Amino acids responsible for the absolute sialidase activity of the influenza A virus neuraminidase: relationship to growth in the duck intestine.

The 1957 human pandemic strain of influenza A virus contained an avian virus hemagglutinin (HA) and neuraminidase (NA), both of which acquired specificity for the human receptor, N-acetylneuraminic acid linked to galactose of cellular glycoconjugates via an alpha2-6 bond (NeuAcalpha2-6Gal). Although the NA retained considerable specificity for NeuAcalpha2-3Gal, its original substrate in ducks, it lost the ability to support viral growth in the duck intestine, suggesting a growth-restrictive change other than a shift in substrate specificity. To test this possibility, we generated a panel of reassortant viruses that expressed the NA genes of human H2N2 viruses isolated from 1957 to 1968 with all other genes from the avian virus A/duck/Hong Kong/278/78 (H9N2). Only the NA of A/Singapore/1/57 supported efficient viral growth in the intestines of orally inoculated ducks. The growth-supporting capacity of the NA correlated with a high level of enzymatic activity, comparable to that found to be associated with avian virus NAs.

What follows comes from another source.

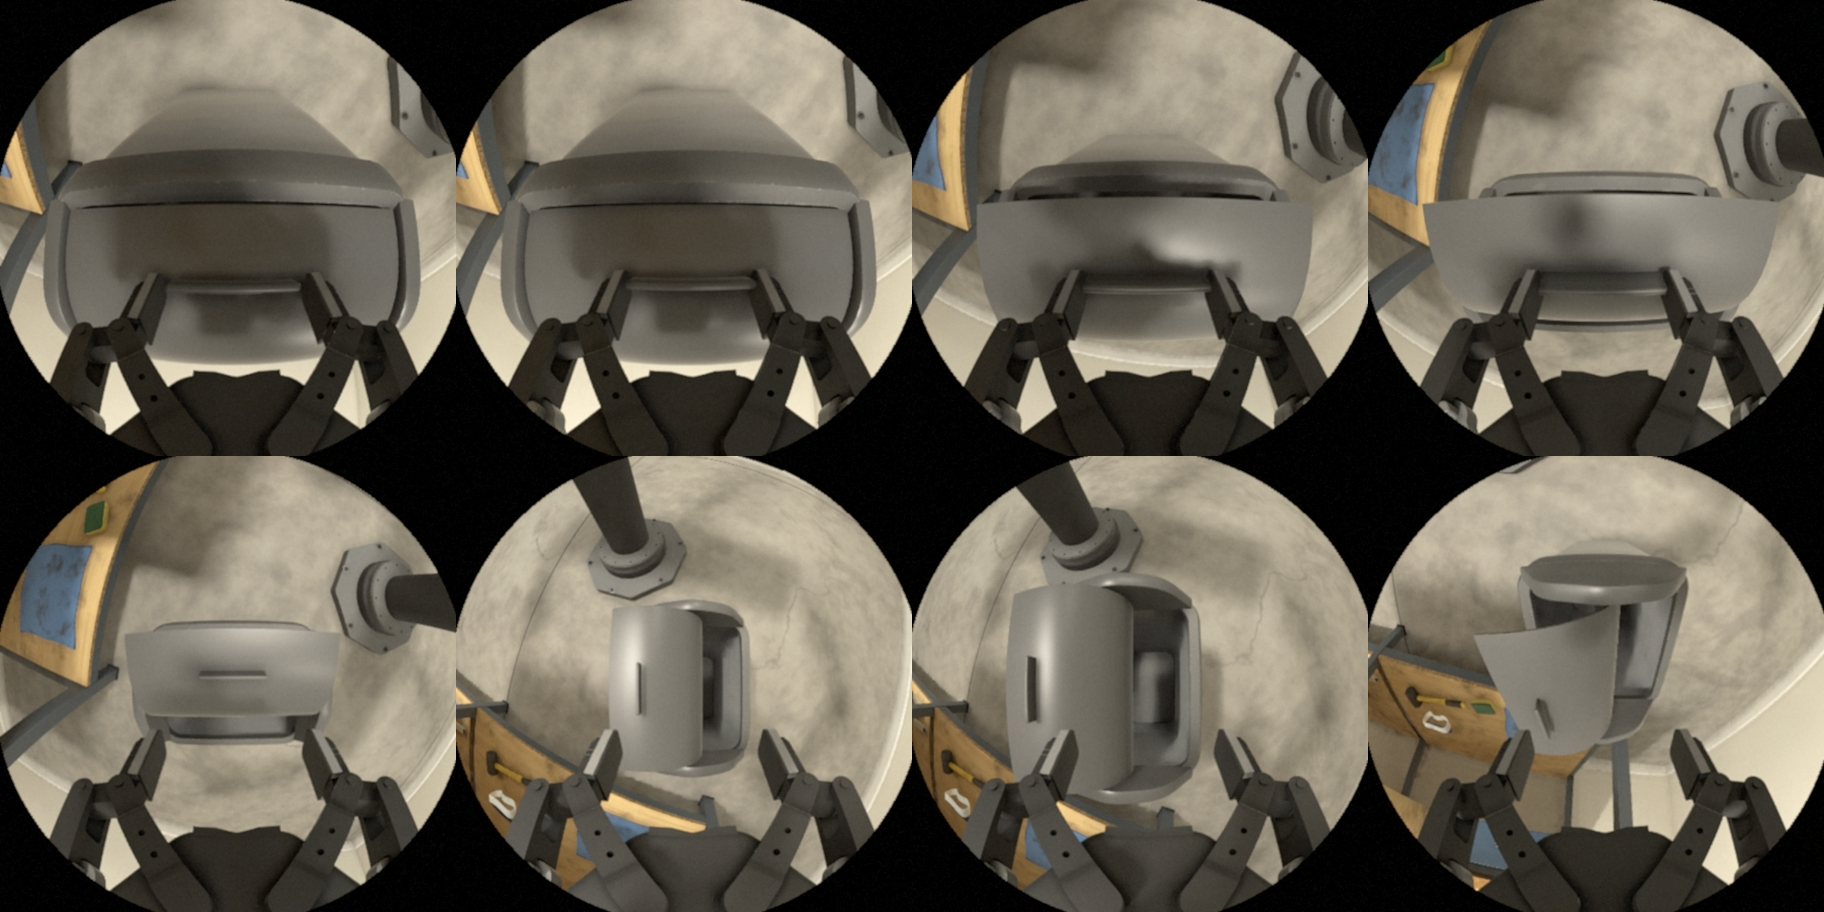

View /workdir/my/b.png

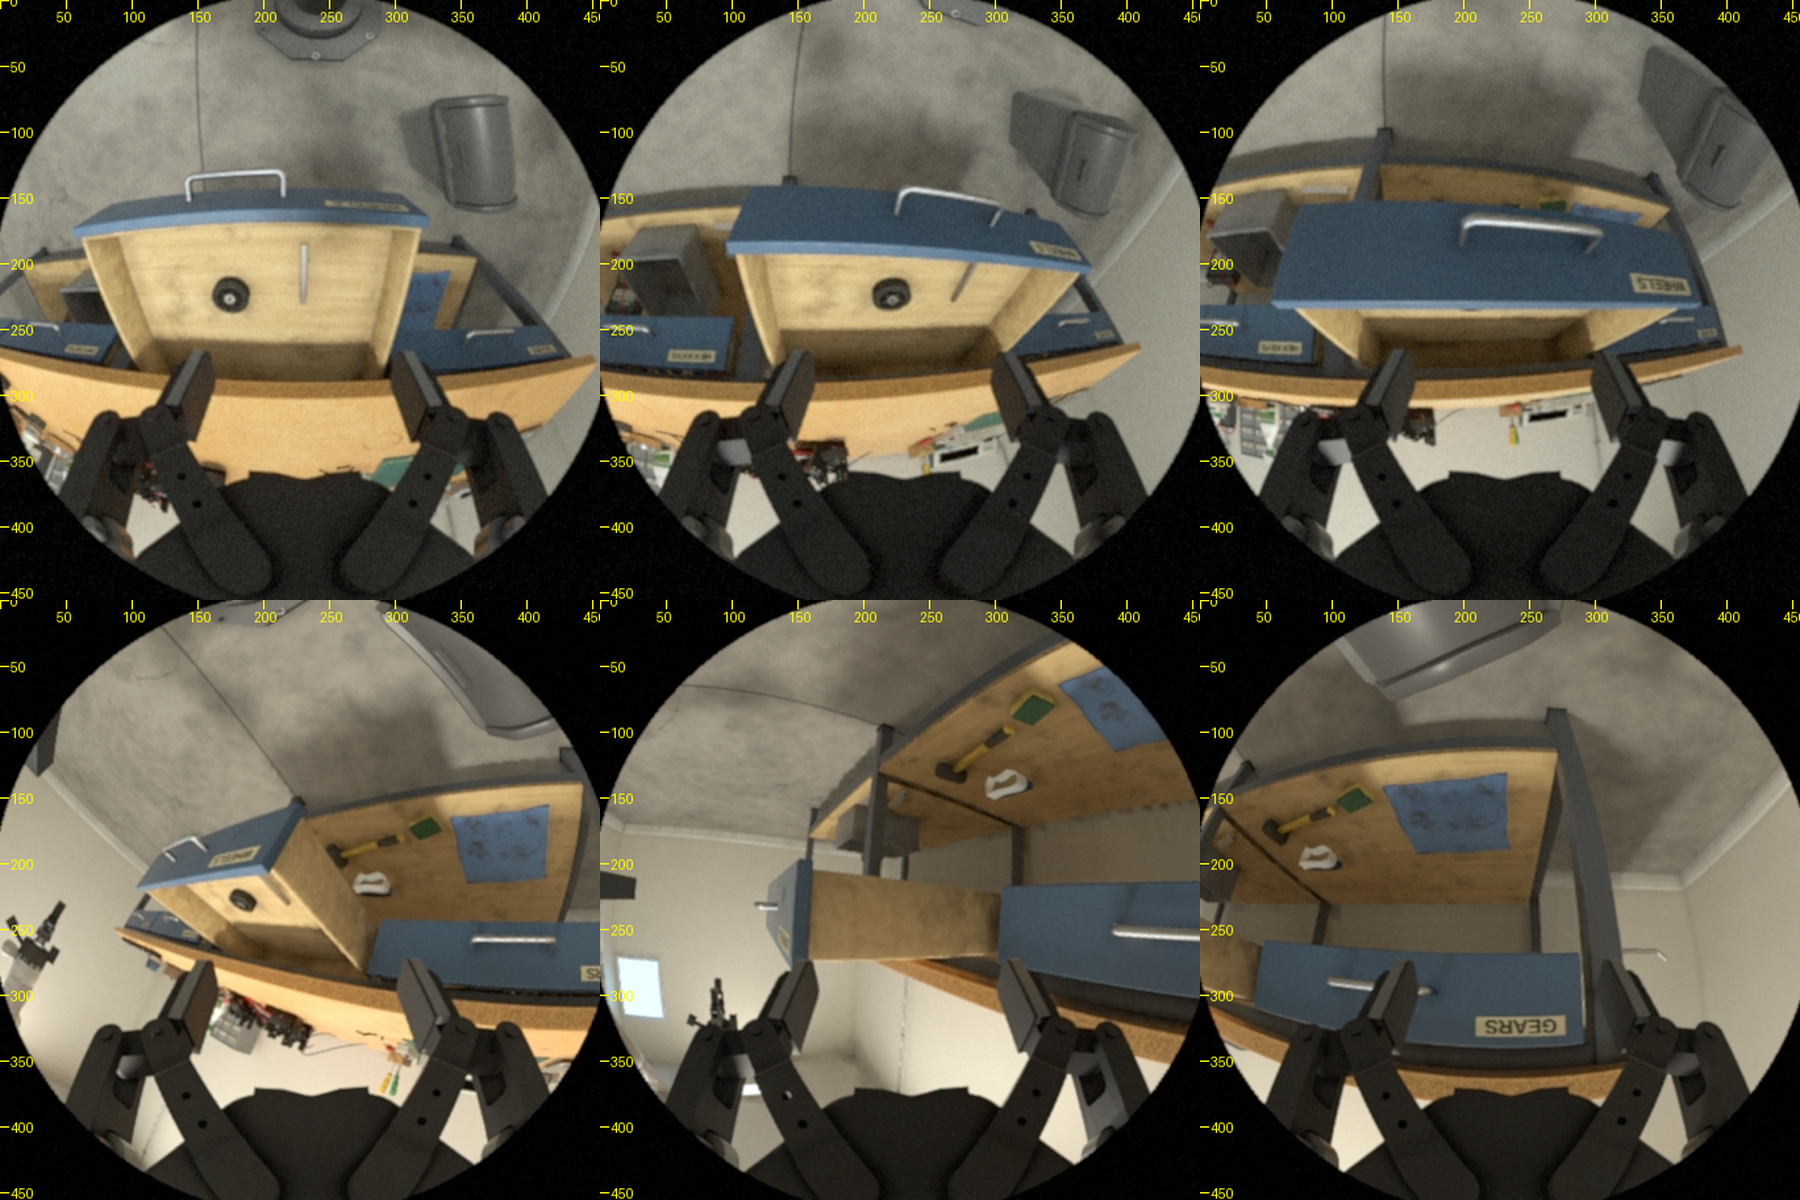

The specific activities of the A/Ann Arbor/6/60 and A/England/12/62 NAs, which showed greatly restricted abilities to support viral growth in ducks, were only 8 and 5%, respectively, of the NA specific activity for A/Singapore/1/57. Using chimeric constructs based on A/Singapore/1/57 and A/England/12/62 NAs, we localized the determinants of high specific NA activity to a region containing six amino acid substitutions in A/England/12/62: Ser331-->Arg, Asp339-->Asn, Asn367-->Ser, Ser370-->Leu, Asn400-->Ser, and Pro431-->Glu. Five of these six residues (excluding Asn400) were required and sufficient for the full specific activity of the A/Singapore/1/57 NA. Thus, in addition to a change in substrate specificity, a reduction in high specific activity may be required for the adaptation of avian virus NAs to growth in humans. This change is likely needed to maintain an optimal balance between NA activity and the lower affinity shown by human virus HAs for their cellular receptor.